O episódio foi concentrado no pavilhão 9 do presídio, onde inicialmente eclodiu a rebelião. Ainda pela manhã, no segundo andar do prédio, dois detentos — “Barba” e “Coelho” — iniciaram uma briga, que teria se alastrado pelos outros andares e envolvido dois grupos rivais.

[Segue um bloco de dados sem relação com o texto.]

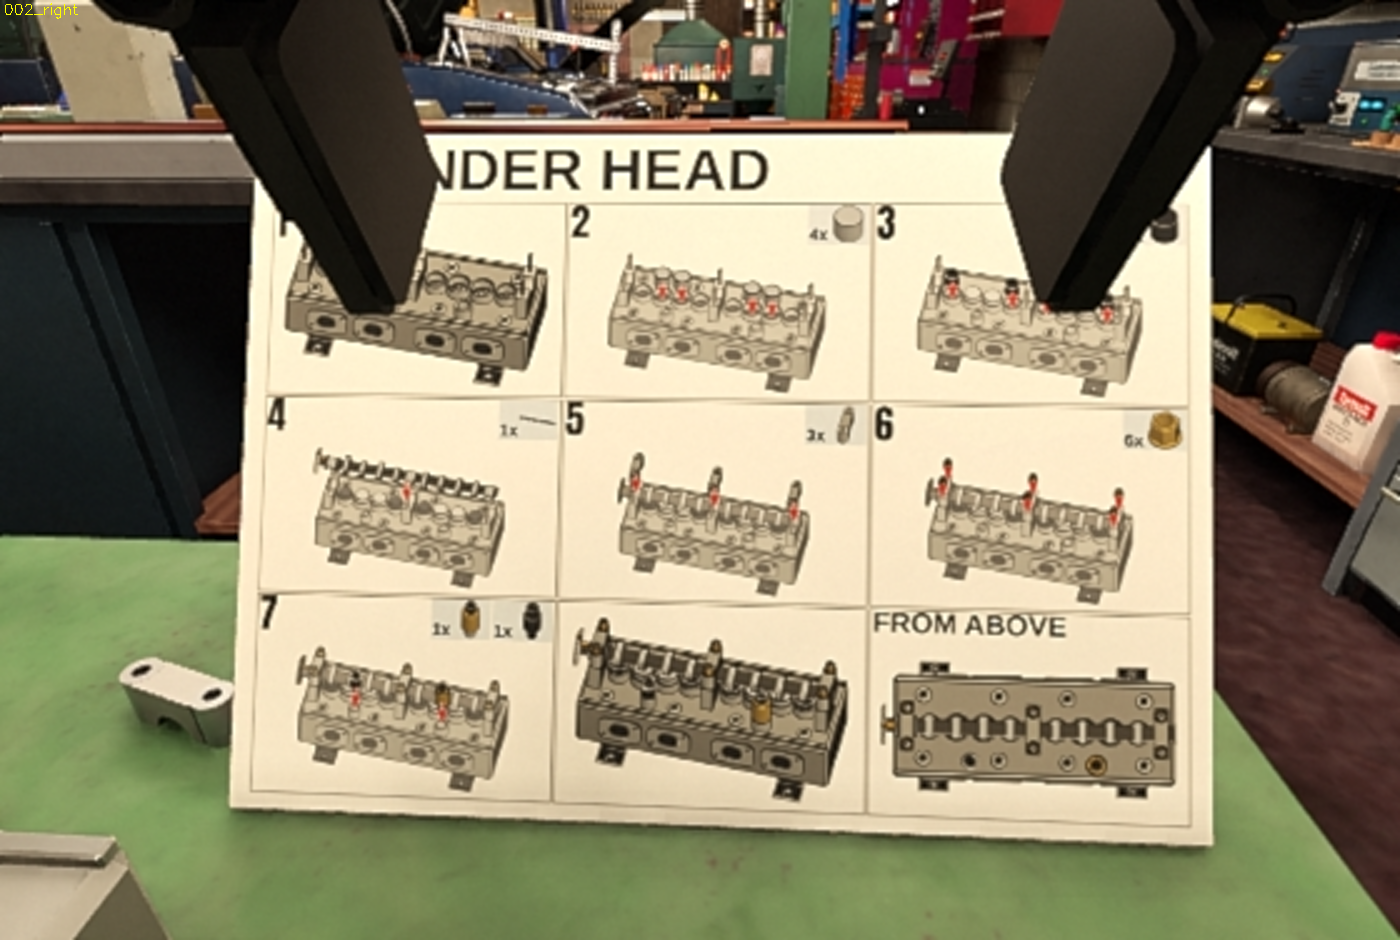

Sidney Sales, em entrevista ao “El País”, sobrevivente do massacre, contou que brigas eram comuns no Carandiru, de forma que, em princípio, não houve muita agitação. A revolta da população carcerária teria sido motivada, na verdade, pela omissão dos agentes penitenciários.
Eles não removeram um prisioneiro que ficara gravemente ferido na briga, o deixando sangrando no chão. Tal detento possuía muitos companheiros que, indignados, iniciaram a rebelião — evento também normal naquele complexo, adicionou Sales.
Por volta das 14h, o tumulto era generalizado e todos os carcereiros já evacuaram o presídio. Simultaneamente, um incêndio ocorria (nas cozinhas, segundo Sales). Os detentos não revelaram nenhuma reivindicação até o momento, mas o diretor do Carandiru requisita reforços.
A tropa solicitada estaciona em frente ao pavilhão 9, sendo composta por cerca de 320 policiais de diversos batalhões de elite da Polícia Militar (PM). O grupo é comandado pelo coronel Ubiratan Guimarães, e a intervenção tem a autorização da Secretaria de Segurança Pública de SP.
O relato da força policial é de que, enquanto aguardavam ordens, armas eram atiradas pelas janelas contra os policiais — que, segundo o cel. Ubiratan, eram apenas 86. Para acalmar a rebelião, eles romperam a barricada e adentraram o pavilhão 9.
Depois de controlarem a situação no térreo, eles avançam ao primeiro andar, onde ultrapassam uma barricada e assassinam 26 detentos; o cel. Ubiratan foi supostamente atingido por uma explosão ao tentar alcançar o 1º andar e teve de ser levado ao hospital, deixando a operação.
No 2º andar, a polícia relata que centenas de presos os emboscaram, alvejando os agentes com facadas, estiletes sujos de sangue contaminado, sacos com excrementos e até tiros, o que teria justificado o extermínio dos detentos em tocaia, por constituir legítima defesa.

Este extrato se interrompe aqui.